Common standards of care for case management
Three forms of Utilization Review:
- Prospective Review
- Concurrent Review
- Retrospective Review
Health Maintenance Organizations (“HMO’s) typically use third party expert based standards to help determine appropriateness of care. The purpose of this includes: measuring and comparing providers recommendations for specific situations; physician profiling by comparing physician’s performance against peer group, utilization review and utilization management.
A tool commonly used by many HMO’s to help determine appropriate standards of care are the Health Care Management Guidelines (“HMG’s”) created by Milliman & Robertson, Inc. (“M&R”). These Guidelines are intended to establish a course of treatment for a specific individual only in conjunction with the application of professional medical judgment which considers the circumstances involved. Proper application of these HMG’s for evaluation of the utilization levels of a provider or insurer of medical benefits requires consideration of all additional factors which might affect desired or actual utilization and treatment patterns.
Accrediting Agency for hospitals and other entities includes the Joint Commission of Health Care Organizations “(“JCAHO”)

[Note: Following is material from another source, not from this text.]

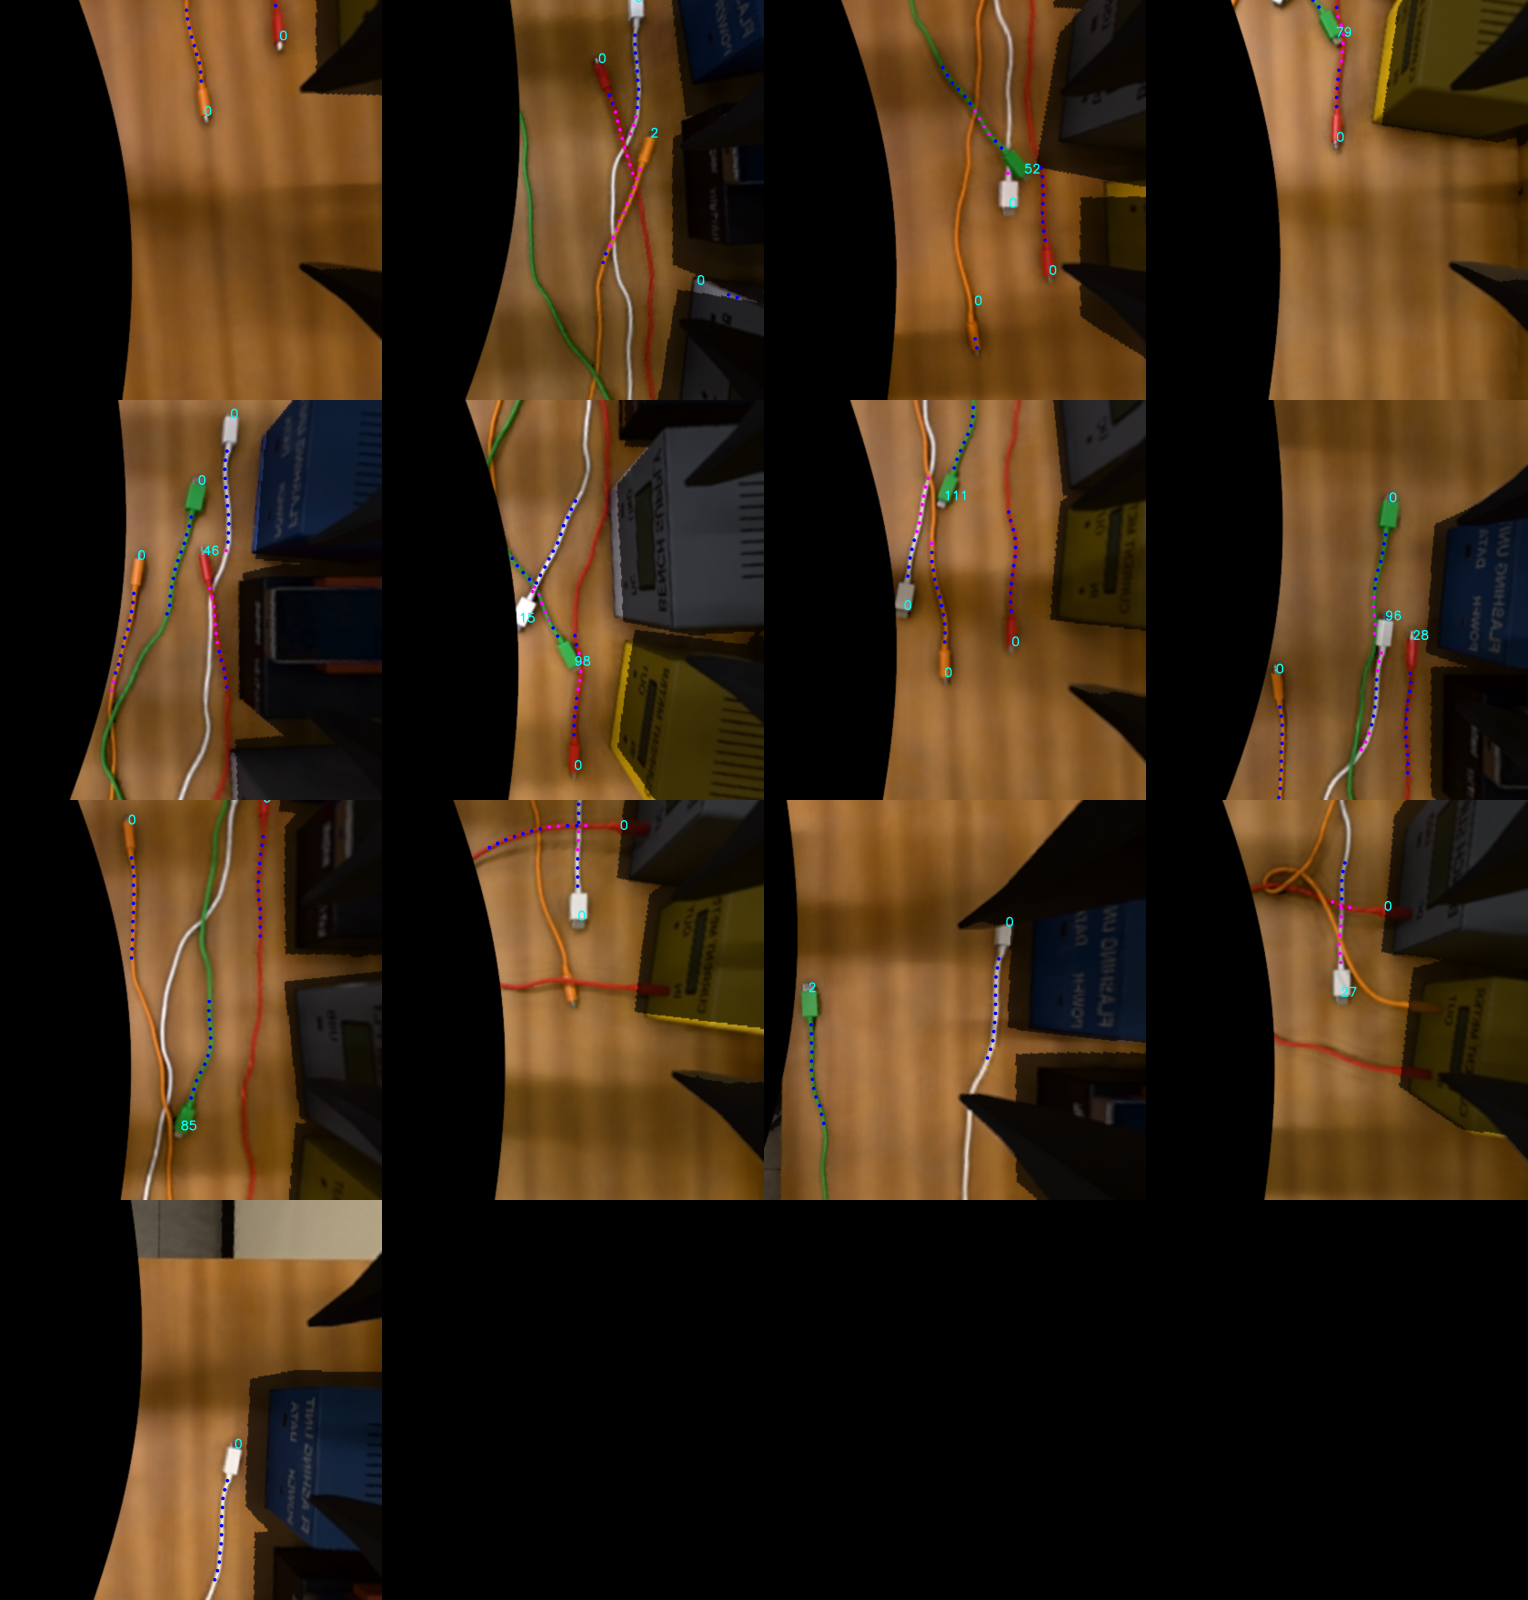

M&R also gives an “Allocation of Physician Services and Per Capita Monthly Services Cost (PCMSC)”E. This type of calculation helps payors such as insurance companies determine an appropriate amount to pay for health care services. The utilization costs are divided into the whole population and calculated on a monthly basis.
There are various ways in which Managed Care Organizations (“MCO’s”) encourage providers to follow health care practice guidelines. MCO’s might incorporate the guidelines into the written agreement with providers. Providers might want to make sure they understand what their options are if they disagree with the guidelines or if the guidelines are changed. Utilization Review (“UR”) is a tool commonly used by MCO’s to review medical services rendered to determine if they are appropriate and necessary. MCO’s may use utilization review before, during or after services are rendered. Commonly, utilization review departments utilize three forms of review. The review of services before they are rendered is called prospective review. An example of this is requiring physicians to notify the MCO twenty-four hours prior to admitting a patient into a hospital for elective procedures. The review of services at the same time as they are being rendered is called concurrent review. An example of this is requiring providers to notify a MCO to receive authorization for extended length of stay for situations in which providers request a longer admittance of a patient in the hospital than originally authorized by the MCO’s original length of stay authorization. The review of services after they have been rendered is called retrospective review. In retrospective review situations, MCO’s typically audit patient’s charts and medical records to confirm services were rendered and were necessary and appropriate.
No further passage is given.